第310話「―――始まりの日、そこには論理も何もない無秩序の残骸たちがあった」

 

-310-

 

―――始まりの日、そこには論理も何もない無秩序の残骸たちがあった。

 

法則、物質、精神、ありとあらゆる―――廃棄物。

 

宇宙がそのバランスを保つために排除した不確定なるものたちがそこにはあった。

 

ゆらゆらと漂い、ふらふらと揺れて、さらさらと消えていく……

 

生まれては消え、消えては生まれ、形を成し、姿を失くす―――

 

遠く、近く。

 

虚に、現に。

 

それは使うことも、たとえ使えたとしても使い切ることのできない、世界の裏側の資源である。

 

そこに、何者かがいた。

 

『―――な、たっての頼みやねんな。うちのためにこれちょっとなんとかしてくれへんか』

 

女の声だ。

 

女の声が、その無秩序の空間に響いた。

 

『……無理を言わはりますな、先生』

 

厳かな男の声が、静かに女の声に抗議する。

 

女の声は男の声の抗議に、『ええやん。野暮言うなら仕事回さへんで』と不機嫌に返して、退くつもりも断らせるつもりもないことを伝えてきた。

 

『……どうなっても知らへんよ、ワシは』

 

男の声が無秩序を揺らす。

 

―――瞬時、世界は秩序を取り戻して、白く皓く、どこまでも続く空へと変わっていった。

 

『なんや。やれば出来るやんか。じゃあなぁ、次はなあ』

 

『ええ加減にしときや、姐さん……』

 

軽い声に、深い疲労を滲ませた男の声。

 

『そうや。やっぱり胸躍る冒険がええな!魔法とか魔物とかありありの!あっちはもうそういうのおらんから!』

 

パン、と手を打つ音が聞こえる。

 

『……外宇宙にでも行きなさいよ、姐さん』

 

きっと仏頂面をしているだろう男の声が響くが、女の声はそんなモノ聞こえないとばかりに何やら色々と構想を語っている……

 

男はため息を付き、その声をなにかに記録しているようだった。

 

それがいつだったのかは誰も知らない。

 

誰も知らない、遠い昔の。

 

どこか遠くの空での出来事……

 

 

 

目を覚ます。

 

目を覚まして、周りを見渡せばいつもの部屋で。

 

隣ではボサボサ髪の少女が小さな寝息を立て、そして自分の机で日誌を書いている少女のような少年がいた。

 

黒い肌の―――異質な、体温を持たない少年の瞳がこちらを見ている……

 

その視線に見つめ返しながら、小さく、小さく呟いた。

 

「……なんだっけ、こういうの?欠けた夢?」

 

「おはようございます、ミナさん。
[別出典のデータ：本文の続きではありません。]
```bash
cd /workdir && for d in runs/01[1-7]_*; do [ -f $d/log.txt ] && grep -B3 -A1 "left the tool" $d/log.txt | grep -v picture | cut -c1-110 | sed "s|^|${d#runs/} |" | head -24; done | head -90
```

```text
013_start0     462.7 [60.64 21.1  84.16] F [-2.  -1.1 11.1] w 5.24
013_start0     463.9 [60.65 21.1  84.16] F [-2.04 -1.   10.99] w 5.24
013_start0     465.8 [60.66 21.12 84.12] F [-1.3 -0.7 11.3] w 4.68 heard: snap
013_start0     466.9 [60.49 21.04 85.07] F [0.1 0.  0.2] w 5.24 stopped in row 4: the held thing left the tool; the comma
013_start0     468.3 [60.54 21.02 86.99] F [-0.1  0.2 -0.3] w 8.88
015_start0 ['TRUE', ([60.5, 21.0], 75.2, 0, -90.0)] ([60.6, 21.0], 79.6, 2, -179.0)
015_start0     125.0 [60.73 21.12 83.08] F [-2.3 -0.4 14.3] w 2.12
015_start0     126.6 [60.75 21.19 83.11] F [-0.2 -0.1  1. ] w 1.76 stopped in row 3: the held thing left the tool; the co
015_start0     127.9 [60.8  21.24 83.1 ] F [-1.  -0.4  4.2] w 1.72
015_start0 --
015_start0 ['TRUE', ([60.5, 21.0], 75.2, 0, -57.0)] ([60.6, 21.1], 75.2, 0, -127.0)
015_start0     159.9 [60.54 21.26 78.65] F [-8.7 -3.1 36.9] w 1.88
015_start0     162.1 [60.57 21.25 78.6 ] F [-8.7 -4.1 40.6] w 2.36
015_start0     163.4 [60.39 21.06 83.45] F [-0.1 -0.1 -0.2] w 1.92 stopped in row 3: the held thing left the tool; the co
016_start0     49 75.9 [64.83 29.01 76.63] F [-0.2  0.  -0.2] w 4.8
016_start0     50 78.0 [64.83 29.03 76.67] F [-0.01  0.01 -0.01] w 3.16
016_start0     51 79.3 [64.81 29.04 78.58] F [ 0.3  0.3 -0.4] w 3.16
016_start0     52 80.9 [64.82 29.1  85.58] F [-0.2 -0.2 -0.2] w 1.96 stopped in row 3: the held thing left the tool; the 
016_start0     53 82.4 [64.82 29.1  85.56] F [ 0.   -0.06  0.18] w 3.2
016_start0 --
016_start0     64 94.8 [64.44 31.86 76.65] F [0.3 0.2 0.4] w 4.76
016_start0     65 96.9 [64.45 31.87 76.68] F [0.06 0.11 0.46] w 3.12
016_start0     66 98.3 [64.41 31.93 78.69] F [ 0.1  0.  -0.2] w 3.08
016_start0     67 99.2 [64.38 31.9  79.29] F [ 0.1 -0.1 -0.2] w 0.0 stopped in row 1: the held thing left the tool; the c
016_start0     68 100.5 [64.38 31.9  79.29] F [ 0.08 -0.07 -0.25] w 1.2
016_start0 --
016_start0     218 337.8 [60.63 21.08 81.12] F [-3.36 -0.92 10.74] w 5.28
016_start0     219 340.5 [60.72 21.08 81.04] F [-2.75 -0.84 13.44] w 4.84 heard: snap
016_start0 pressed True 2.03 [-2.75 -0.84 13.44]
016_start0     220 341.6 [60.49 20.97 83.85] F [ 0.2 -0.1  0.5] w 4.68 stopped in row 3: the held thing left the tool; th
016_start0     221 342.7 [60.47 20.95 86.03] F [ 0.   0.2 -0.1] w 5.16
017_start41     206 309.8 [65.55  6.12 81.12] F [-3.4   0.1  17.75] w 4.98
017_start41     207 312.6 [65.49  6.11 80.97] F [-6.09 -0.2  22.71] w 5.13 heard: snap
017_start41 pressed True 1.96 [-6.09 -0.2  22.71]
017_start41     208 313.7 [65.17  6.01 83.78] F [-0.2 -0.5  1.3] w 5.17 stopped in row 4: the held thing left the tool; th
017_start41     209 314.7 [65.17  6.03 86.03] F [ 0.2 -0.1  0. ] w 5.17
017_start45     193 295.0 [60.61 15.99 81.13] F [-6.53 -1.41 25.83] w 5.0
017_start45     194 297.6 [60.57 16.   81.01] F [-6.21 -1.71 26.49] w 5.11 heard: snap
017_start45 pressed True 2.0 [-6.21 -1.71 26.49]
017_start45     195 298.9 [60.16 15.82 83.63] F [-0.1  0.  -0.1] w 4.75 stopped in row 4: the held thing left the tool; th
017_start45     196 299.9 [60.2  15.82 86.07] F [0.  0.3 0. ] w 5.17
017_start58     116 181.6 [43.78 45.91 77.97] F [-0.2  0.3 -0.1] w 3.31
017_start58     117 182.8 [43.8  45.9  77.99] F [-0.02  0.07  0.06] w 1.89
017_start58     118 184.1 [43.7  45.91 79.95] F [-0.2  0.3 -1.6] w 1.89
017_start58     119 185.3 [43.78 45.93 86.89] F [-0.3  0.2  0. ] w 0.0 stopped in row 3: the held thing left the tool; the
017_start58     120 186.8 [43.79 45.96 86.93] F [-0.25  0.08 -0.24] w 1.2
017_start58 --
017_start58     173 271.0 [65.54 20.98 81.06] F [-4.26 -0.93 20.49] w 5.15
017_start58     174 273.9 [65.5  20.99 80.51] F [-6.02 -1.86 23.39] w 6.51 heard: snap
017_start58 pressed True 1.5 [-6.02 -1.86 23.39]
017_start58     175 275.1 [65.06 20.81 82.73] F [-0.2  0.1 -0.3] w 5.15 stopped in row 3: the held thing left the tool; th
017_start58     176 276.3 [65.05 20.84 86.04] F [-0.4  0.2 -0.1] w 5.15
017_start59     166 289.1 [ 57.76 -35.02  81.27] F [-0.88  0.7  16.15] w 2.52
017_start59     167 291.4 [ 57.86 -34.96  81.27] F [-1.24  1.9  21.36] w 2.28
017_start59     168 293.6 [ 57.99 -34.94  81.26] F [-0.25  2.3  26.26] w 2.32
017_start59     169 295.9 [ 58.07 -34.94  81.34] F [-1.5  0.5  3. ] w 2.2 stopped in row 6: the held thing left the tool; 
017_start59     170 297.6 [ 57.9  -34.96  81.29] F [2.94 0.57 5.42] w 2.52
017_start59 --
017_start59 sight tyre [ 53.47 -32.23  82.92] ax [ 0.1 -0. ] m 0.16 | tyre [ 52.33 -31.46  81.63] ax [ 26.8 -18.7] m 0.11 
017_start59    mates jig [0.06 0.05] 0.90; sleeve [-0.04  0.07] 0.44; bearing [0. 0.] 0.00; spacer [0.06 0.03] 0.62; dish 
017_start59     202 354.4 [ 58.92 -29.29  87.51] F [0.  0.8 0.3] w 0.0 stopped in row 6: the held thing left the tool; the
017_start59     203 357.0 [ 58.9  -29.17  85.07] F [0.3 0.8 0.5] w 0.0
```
夢がどうかしましたか?」

 

少年は心配そうに声の主を覗き込む。

 

「おはよう、ルル。まあなんというかこう、夢を見たのよ。よく覚えていないけども……」

 

長い耳をピコピコとうさぎか何かのように動かしながら、少女は伸びをする。

 

その耳は上古の森人の証。

 

瞳は翠玉、髪は透けるような黄金。

 

それもまた上古の森人であることを示すものである。

 

ハイエルフの勇者ミナ・トワイライトはそうして起き上がり、隣の少女を起こさないようにベッドから降りる。

 

そうして彼女は首を傾げ、ハイエルフが見ることのないはずの、本人の記憶ではない夢を思う。

 

「……事件のような気がしますね。いや、望むところですが」

 

日誌を閉じて、未だ明けぬ空を見てルルは微笑んだ。

 

向こうから来てくれるのなら好都合、とばかりにミナもニヤリと笑う。

 

「……ところで、この間の続きは」

 

「雰囲気ってものがあるのだわ……少なくともあの腐れロボ使ってる改の会とかいうバラガキどもを殲滅してからね……」

 

その言葉に、ルルは少しだけ残念そうにクスリと笑う。

 

結局のところ、お互いの告白は改の会のせいでお流れになってしまった。

 

しかしながら、二人共が気持ちが通じ合っていることを確認するには十分だったようで。

 

「それじゃ、今日はバイトもないし……街に出てみますか」

 

「賛成です。僕も新しい触媒が欲しかったところでして」

 

前ならここで、何をするつもりなのかを問い詰める段だったろう―――が、今は……

 

「はいはい。危険そうなら止めるからね」と柔らかに微笑んで、ルルの頭を優しくなでる。

 

「……ミナさん」

 

ルルも余計なことは言わずに、少し顔を赤く―――死体のくせに―――して微笑んだ。

 

「はいはい、ごちそうさまなのです」

 

そんな二人に声をかけたのは、のそりと起き出した少女である。

 

「あ、岬。おはよう。珍しいわね、まだ4時よ?」

 

眼鏡を掛けながら起き上がり、ベッドにちょこんと座った岬に挨拶をして、ミナは彼女を見た。

 

「おはようなのですよ……ってほんとに4時なのです。はて、なぜこんなに早く起きてしまったのでしょうです」

 

魔法のステッキを虚空から出して、シャンと振ると、彼女の右手にカラフルな意匠の腕時計が出現する。

 

どうやら新しい魔法を開発したのだろう、と主従は思うがそれも一瞬。

 

腕時計を見て岬はまた首を傾げる。

 

「……私も夢を見たし、なにか起きるのかもしれないわ」

 

しばし思考してミナはそう答えて、冷房の温度を2度下げる。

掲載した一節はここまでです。